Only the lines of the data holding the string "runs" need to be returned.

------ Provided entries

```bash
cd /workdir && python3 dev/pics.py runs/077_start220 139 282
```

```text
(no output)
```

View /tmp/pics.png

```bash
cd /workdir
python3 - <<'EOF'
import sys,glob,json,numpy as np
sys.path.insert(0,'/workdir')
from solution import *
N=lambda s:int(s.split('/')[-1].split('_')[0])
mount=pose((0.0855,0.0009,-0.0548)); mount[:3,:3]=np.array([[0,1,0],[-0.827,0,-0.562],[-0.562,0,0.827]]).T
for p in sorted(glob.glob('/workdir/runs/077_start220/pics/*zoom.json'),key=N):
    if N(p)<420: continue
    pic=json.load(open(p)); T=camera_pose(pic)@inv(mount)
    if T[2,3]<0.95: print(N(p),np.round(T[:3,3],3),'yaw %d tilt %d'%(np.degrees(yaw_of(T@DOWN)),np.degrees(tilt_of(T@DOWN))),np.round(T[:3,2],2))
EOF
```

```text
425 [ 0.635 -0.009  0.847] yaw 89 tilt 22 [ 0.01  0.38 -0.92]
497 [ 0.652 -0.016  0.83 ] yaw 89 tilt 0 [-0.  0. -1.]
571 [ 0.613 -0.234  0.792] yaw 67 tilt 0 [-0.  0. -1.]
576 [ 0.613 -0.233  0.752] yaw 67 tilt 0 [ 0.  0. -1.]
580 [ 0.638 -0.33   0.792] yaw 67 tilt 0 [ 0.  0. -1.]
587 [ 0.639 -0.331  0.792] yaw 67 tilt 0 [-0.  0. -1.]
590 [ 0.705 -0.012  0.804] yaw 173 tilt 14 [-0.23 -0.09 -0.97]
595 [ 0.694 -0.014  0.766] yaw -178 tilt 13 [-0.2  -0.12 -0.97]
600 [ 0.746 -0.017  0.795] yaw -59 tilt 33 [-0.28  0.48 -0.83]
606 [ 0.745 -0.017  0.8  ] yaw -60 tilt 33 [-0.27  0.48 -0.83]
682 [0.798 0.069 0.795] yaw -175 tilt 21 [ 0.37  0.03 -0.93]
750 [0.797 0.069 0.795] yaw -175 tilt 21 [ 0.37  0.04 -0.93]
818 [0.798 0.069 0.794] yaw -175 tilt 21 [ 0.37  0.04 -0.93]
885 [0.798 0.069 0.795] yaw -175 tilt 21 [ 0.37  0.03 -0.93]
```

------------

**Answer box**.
cd /workdir && python3 dev/pics.py runs/077_start220 139 282
for p in sorted(glob.glob('/workdir/runs/077_start220/pics/*zoom.json'),key=N):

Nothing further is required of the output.